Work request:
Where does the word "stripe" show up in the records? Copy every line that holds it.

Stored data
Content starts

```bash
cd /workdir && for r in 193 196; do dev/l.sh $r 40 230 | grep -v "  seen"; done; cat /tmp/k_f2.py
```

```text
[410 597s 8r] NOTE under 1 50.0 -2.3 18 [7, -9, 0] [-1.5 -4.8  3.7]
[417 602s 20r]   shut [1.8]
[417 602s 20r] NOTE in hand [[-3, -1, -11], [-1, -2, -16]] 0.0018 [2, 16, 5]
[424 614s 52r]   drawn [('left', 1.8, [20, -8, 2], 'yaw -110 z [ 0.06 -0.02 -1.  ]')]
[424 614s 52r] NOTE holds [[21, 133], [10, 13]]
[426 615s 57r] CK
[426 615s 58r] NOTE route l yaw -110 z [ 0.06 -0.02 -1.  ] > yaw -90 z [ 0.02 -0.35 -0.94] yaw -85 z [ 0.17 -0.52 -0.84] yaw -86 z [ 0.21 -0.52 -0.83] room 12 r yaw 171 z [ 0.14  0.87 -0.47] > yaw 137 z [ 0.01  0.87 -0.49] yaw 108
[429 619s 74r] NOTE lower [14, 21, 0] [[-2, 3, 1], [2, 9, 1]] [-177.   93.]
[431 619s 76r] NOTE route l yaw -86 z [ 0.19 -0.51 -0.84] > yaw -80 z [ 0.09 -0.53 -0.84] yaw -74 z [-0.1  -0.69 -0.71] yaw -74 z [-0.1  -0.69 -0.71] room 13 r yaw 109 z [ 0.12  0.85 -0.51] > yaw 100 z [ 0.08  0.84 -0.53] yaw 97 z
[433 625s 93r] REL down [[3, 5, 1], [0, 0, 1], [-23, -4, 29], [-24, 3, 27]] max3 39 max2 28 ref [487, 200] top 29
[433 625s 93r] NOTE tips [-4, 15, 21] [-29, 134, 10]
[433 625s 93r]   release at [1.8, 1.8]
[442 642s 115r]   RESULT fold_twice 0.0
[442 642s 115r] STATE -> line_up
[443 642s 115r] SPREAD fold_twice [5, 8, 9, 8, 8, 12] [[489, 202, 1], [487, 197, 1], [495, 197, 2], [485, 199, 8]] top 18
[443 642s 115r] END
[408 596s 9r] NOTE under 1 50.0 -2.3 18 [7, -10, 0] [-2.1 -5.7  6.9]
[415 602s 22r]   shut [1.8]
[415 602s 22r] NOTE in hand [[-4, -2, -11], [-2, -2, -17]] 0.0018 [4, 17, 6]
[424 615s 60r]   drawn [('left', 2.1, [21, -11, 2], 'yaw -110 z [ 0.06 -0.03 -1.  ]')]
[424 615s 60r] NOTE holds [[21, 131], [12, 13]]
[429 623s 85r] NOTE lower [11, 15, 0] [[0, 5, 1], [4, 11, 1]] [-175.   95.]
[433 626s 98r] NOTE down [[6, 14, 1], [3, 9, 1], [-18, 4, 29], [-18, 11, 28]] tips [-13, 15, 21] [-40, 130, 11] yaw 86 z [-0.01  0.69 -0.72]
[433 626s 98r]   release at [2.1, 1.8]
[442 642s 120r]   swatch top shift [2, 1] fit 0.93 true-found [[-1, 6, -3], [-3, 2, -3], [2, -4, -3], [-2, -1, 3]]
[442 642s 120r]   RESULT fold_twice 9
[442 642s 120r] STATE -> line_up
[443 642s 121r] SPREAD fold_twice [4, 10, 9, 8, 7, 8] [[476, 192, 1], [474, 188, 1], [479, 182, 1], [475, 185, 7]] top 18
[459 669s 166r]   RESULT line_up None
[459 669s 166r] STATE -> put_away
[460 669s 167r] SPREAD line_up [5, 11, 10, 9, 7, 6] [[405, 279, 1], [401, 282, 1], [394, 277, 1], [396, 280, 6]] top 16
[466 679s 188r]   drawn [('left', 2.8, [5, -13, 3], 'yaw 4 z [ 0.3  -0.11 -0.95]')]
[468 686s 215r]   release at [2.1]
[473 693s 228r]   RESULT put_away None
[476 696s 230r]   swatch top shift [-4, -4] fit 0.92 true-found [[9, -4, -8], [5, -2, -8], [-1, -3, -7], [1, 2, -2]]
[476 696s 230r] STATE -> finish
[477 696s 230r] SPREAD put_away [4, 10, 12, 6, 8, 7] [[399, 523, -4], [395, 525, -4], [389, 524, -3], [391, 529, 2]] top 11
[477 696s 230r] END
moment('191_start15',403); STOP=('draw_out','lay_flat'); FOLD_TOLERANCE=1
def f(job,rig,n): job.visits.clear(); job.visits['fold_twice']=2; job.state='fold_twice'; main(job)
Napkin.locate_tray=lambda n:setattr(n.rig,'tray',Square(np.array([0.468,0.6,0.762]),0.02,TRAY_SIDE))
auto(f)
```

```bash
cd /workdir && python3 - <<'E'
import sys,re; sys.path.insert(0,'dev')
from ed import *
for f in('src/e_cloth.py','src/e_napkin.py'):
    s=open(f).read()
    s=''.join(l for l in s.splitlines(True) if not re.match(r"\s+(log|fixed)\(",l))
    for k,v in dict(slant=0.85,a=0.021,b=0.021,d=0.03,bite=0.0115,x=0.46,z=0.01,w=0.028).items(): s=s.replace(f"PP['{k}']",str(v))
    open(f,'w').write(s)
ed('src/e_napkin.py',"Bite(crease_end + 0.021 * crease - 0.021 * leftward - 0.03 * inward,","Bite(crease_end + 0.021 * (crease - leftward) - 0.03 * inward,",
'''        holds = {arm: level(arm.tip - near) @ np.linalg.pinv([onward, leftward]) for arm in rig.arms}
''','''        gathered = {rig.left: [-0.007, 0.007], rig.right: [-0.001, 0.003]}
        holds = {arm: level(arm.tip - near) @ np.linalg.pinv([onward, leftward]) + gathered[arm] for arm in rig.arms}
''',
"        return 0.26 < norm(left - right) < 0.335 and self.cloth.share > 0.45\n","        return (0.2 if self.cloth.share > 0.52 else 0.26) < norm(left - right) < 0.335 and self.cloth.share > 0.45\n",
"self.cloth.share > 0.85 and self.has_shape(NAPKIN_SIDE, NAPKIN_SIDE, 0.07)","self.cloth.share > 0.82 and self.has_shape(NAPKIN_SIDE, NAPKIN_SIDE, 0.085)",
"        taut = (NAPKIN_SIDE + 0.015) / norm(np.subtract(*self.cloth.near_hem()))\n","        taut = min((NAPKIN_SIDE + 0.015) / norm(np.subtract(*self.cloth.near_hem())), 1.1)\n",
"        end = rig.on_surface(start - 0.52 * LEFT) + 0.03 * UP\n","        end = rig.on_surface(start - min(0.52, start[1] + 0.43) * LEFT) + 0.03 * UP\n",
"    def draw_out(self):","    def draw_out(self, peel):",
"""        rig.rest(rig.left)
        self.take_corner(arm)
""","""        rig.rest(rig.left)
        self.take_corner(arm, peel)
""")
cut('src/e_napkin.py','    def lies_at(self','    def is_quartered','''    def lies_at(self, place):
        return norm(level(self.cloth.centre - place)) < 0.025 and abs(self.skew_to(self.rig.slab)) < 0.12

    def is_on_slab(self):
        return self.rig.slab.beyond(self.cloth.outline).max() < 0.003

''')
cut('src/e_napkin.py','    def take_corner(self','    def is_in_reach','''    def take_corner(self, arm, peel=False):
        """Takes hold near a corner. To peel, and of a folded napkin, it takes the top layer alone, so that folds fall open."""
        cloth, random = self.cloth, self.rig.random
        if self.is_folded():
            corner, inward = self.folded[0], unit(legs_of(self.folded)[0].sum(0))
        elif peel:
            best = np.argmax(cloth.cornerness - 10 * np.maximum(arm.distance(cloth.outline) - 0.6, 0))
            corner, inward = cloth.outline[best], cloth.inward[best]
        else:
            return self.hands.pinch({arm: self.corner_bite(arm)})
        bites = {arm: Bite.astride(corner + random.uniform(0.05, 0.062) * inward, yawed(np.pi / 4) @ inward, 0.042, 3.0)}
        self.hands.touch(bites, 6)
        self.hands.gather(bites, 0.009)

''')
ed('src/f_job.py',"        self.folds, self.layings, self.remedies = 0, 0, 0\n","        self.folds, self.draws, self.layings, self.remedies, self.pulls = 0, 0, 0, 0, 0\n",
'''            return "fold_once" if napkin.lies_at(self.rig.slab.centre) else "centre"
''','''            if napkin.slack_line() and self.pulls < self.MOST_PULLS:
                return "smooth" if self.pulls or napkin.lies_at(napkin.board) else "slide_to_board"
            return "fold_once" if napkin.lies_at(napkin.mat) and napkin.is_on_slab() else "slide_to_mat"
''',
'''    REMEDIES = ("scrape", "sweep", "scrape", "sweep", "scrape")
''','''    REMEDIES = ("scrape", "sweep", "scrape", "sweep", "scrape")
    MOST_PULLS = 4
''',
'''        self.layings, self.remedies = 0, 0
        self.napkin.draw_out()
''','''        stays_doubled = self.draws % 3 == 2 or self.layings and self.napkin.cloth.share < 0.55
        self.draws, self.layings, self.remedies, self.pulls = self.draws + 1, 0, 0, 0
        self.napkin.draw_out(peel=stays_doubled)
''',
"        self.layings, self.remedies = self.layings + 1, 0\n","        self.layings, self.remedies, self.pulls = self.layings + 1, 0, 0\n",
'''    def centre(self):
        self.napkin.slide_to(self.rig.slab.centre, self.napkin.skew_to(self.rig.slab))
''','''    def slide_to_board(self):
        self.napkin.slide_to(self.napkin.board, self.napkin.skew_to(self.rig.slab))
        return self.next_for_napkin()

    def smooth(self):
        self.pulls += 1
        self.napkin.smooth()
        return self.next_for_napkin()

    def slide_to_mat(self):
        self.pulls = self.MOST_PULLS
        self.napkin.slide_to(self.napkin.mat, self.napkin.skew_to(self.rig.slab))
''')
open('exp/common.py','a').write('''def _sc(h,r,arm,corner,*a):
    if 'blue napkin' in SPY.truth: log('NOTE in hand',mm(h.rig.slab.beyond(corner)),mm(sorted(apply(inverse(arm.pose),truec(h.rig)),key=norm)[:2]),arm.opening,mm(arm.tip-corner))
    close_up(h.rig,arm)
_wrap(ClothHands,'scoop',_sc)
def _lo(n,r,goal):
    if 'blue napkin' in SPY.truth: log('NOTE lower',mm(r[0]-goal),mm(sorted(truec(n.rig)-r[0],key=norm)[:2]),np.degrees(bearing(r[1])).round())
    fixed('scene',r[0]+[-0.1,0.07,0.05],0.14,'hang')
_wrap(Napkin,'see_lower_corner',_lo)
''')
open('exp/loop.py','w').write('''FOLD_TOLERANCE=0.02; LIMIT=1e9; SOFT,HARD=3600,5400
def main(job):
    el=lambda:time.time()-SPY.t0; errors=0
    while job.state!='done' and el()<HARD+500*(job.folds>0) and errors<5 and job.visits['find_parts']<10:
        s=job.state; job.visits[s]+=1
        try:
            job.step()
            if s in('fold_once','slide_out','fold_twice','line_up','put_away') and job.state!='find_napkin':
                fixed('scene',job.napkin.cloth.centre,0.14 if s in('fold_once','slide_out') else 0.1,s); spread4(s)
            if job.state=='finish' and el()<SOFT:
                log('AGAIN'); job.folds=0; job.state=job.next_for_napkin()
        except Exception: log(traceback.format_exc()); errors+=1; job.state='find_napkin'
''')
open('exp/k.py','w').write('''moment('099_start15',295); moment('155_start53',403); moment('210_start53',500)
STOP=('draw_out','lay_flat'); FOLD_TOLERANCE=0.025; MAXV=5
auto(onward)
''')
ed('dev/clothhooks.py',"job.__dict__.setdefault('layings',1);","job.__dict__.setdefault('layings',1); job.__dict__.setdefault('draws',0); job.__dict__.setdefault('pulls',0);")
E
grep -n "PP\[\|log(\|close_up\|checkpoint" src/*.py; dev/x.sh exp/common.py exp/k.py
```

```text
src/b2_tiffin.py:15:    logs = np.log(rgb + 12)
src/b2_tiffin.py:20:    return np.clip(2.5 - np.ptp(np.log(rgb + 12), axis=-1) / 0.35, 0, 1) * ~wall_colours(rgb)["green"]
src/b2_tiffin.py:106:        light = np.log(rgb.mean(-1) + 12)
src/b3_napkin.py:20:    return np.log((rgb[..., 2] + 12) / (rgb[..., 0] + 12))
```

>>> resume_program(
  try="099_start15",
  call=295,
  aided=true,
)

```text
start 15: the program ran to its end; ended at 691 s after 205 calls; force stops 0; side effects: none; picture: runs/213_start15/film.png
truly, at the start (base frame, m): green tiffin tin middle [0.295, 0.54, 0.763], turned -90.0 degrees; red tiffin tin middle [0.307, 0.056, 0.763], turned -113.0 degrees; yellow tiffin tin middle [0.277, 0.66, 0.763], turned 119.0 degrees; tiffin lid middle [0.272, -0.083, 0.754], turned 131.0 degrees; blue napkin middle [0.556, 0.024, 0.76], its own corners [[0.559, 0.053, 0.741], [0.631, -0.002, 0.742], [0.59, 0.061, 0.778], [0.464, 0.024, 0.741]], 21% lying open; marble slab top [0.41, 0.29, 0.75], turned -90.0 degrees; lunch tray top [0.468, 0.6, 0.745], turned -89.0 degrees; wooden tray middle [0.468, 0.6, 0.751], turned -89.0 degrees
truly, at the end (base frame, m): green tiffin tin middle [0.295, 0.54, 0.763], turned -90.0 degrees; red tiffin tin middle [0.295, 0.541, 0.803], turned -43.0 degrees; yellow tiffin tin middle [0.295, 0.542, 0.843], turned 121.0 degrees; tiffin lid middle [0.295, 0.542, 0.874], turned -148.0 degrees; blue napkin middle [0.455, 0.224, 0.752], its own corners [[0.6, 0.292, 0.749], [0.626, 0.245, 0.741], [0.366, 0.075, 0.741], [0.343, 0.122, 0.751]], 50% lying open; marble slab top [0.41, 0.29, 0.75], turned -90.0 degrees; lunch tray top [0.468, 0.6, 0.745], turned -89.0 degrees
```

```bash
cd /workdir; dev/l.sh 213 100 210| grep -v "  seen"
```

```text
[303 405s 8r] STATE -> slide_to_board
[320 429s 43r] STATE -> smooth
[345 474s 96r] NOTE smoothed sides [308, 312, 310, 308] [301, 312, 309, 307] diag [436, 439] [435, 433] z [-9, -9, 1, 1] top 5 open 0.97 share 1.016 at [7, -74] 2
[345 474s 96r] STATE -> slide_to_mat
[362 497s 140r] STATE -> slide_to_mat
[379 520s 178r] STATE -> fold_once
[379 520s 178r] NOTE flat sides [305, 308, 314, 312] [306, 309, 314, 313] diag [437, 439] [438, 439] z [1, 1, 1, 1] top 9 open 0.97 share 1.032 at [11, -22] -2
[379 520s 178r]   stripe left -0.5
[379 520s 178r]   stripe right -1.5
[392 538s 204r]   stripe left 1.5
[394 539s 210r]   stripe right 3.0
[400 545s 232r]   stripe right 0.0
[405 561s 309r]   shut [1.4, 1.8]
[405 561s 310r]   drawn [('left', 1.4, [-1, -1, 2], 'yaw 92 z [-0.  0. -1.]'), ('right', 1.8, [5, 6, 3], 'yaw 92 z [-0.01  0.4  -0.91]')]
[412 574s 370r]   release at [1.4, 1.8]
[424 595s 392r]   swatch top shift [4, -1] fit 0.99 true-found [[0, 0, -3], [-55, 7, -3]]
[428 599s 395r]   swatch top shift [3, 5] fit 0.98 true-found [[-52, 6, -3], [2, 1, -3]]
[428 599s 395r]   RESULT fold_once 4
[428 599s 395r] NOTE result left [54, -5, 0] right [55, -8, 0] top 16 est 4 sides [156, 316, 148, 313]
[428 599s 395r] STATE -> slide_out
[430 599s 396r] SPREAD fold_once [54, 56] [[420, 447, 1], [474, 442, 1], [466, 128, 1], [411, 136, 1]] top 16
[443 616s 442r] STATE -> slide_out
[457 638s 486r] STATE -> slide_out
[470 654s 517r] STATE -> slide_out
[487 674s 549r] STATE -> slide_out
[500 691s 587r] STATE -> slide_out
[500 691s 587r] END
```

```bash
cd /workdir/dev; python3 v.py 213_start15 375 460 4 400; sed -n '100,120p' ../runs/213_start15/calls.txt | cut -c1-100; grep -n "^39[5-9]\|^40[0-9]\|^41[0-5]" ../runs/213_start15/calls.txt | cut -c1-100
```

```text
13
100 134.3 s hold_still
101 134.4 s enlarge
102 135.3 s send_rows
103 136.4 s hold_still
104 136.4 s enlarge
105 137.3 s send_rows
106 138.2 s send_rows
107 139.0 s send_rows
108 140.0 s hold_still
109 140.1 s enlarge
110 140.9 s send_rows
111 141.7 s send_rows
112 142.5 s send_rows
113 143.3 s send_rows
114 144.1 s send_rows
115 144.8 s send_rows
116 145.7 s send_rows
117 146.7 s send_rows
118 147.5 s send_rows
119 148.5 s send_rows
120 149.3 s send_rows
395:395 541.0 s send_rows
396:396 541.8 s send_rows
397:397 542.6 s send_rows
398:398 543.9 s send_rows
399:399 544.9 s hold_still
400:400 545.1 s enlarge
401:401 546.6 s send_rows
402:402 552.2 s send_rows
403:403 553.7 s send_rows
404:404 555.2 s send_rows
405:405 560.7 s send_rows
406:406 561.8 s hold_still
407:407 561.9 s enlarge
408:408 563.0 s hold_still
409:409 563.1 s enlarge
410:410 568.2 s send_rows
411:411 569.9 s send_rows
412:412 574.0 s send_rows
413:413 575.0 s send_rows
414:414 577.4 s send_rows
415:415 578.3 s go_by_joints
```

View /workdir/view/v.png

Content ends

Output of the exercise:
[379 520s 178r]   stripe left -0.5
[379 520s 178r]   stripe right -1.5
[392 538s 204r]   stripe left 1.5
[394 539s 210r]   stripe right 3.0
[400 545s 232r]   stripe right 0.0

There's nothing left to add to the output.